Allahu Akbar, Allahu Akbar – e agora, quando corre o século X, já os fiéis ocupam cada centímetro da mesquita, uns 40 mil (entre uma população a rondar o milhão de habitantes), tantos que ultrapassavam o número de residentes em grandes metrópoles dos nossos dias, como Londres e Paris, tantos que enchiam o Patio dos Naranjos como um ovo.
O murmúrio do rio
O perfume inunda a atmosfera, um inebriante odor a flor de laranjeira que me persegue enquanto cruzo, ainda ébrio de tão eloquente visão proporcionada pela mesquita, o Patio de los Naranjos, onde Averroes (latinização do nome árabe Abu-I-Walid Muhammad ibn Muhammad ibn Rushd), dava as suas aulas de filosofia com a mesma facilidade com que dominava áreas como as leis islâmicas, a astronomia, a medicina e as matemáticas.
Por momentos, estando tão próximo, num lugar que o poeta Ricardo Molina descreveu como «ilha de sombra, de silêncio e perfume», parece que escuto o murmúrio do Guadalquivir ou mesmo as palavras de Frederico García Llorca.
Um peixe sozinho na água
Que as duas Córdovas junta:
Branda Córdova de juncos.
Córdova de arquitectura.
Moços de cara impassível
na margem põem-se nus,
aprendizes de Tobias,
e Merlins pela cintura,
para aborrecer o peixe
em irónica pergunta,
se deseja flores de vinho
ou saltos de meia lua.
E o peixe que doura a água
e os mármores enluta
dá-lhes lição e equilíbrio
de solitária coluna.
O Arcanjo arabizado
de lantejoulas escuras
entre o comício das ondas
rumor e berço procura.
Um peixe sozinho na água
Duas Córdovas de formosura.
Córdova quebrada em jorros.
Celeste Córdova enxuta.
Em Córdova, após muitas discussões, o ano de 1523 ficará para sempre intimamente ligado ao início das obras da catedral cristã, Património Mundial da Humanidade desde 1984 – e só mesmo uma cidade habituada à diversidade cultural poderia aceitar a amálgama artística com que presenteia os seus habitantes, com a particularidade de, com os seus quase 23 mil metros quadrados, apenas ser superada pela mesquita de Meca.
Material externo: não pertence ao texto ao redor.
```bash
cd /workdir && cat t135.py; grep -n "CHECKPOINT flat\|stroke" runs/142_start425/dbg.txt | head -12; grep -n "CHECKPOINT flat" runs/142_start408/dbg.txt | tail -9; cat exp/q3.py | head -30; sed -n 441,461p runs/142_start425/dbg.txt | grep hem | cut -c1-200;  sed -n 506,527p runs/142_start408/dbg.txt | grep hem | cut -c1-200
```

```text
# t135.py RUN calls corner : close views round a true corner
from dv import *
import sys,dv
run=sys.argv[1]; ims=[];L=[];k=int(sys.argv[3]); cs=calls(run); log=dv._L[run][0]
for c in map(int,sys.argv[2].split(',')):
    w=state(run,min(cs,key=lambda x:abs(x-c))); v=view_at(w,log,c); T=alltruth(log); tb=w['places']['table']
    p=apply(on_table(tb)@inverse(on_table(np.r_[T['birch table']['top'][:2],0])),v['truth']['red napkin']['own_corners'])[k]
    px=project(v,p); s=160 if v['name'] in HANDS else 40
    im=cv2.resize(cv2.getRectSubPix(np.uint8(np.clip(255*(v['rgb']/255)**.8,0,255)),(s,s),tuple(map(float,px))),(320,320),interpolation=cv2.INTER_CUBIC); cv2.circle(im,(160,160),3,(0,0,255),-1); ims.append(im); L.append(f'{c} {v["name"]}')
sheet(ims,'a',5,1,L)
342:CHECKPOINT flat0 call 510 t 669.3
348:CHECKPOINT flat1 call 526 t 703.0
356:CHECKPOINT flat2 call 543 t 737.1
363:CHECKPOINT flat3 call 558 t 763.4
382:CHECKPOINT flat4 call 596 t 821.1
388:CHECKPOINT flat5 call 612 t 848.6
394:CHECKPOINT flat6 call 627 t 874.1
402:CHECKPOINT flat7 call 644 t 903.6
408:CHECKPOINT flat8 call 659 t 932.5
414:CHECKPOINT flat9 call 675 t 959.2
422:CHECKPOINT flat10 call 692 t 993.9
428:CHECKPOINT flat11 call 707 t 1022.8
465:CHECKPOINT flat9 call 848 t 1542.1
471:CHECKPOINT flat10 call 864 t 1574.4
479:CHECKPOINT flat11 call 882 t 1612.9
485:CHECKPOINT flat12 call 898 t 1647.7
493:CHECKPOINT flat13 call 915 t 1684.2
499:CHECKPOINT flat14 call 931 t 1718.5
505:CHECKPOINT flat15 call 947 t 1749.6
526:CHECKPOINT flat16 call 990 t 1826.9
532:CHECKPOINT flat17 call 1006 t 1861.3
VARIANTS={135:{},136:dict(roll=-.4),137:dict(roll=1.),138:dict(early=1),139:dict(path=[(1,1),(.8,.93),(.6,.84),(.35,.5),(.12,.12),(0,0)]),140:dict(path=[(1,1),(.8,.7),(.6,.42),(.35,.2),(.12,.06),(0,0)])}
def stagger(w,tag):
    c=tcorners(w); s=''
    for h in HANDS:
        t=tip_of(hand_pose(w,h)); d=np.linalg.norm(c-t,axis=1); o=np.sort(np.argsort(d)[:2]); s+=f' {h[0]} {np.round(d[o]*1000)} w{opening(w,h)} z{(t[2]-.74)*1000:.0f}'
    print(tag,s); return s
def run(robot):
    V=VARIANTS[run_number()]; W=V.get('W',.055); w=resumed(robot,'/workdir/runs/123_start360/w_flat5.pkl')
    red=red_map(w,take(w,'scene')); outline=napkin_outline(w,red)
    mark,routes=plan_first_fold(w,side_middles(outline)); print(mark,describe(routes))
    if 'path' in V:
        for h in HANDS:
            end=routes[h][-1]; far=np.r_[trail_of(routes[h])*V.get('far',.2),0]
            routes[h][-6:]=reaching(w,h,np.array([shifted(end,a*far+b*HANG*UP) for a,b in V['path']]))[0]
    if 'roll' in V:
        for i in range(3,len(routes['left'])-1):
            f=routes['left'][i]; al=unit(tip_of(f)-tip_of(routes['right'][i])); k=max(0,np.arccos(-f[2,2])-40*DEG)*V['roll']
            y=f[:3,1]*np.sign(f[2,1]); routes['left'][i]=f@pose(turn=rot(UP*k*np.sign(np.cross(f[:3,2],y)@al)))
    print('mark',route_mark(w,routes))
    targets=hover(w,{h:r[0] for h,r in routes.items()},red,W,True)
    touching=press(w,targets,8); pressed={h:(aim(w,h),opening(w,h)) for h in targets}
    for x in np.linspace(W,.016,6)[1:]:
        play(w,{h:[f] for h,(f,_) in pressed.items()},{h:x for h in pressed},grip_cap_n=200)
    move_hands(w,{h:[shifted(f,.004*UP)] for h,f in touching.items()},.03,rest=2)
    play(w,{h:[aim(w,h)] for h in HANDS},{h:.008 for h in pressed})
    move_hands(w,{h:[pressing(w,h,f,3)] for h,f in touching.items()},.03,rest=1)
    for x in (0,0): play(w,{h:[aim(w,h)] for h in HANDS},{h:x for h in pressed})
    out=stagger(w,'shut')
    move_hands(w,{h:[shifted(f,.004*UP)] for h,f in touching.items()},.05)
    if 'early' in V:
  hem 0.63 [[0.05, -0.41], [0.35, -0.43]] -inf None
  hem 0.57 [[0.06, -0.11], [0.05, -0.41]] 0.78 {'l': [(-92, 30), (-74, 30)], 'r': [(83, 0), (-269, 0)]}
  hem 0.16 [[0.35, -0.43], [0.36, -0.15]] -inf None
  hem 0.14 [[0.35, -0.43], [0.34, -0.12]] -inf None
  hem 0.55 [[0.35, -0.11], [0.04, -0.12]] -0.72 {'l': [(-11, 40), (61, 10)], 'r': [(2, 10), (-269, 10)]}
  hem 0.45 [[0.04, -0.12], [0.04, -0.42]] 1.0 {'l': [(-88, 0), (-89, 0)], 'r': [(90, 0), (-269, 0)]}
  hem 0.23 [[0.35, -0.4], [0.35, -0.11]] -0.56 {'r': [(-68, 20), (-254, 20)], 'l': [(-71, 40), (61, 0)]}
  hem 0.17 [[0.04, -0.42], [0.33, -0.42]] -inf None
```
A meia dúzia de passos da catedral, qual espectro que simboliza o encontro do Cristianismo com o Islão, está a Juderia, com a sua sinagoga e as suas ruas e vielas de inspiração andaluza, o seu traçado irregular e ziguezagueante, mais os seus pátios onde borbulha a água das suas fontes seculares, abraçadas por limoeiros, por jasmins e roseirais tão perfumados, a tão curta distância do Alcázar dos Reis Católicos, inspiradores, serenos e exemplo de sentido de estética.
Fundado em 1328 por Alfonso XI, foi testemunha, no interior dos seus muros, de uma entrevista, em 1486, entre os Reis Católicos e Cristóvão Colombo (em busca de fundos para partir à descoberta do Mundo Novo) mas também de intrigas da Inquisição, que teve neste palco a sua sede até aos primeiros anos do século XIX.
Com a partida dos árabes, coube aos cristãos a decisão de abrirem os pátios às ruas, como símbolos de hospitalidade e integração. Nos pátios, as famílias recebiam os seus convidados e, quando os comensais entravam pela primeira vez nas casas, eram acolhidos com um copo de leite, representando a pureza de sentimentos, e com tâmaras, símbolo de ajuda aos amigos.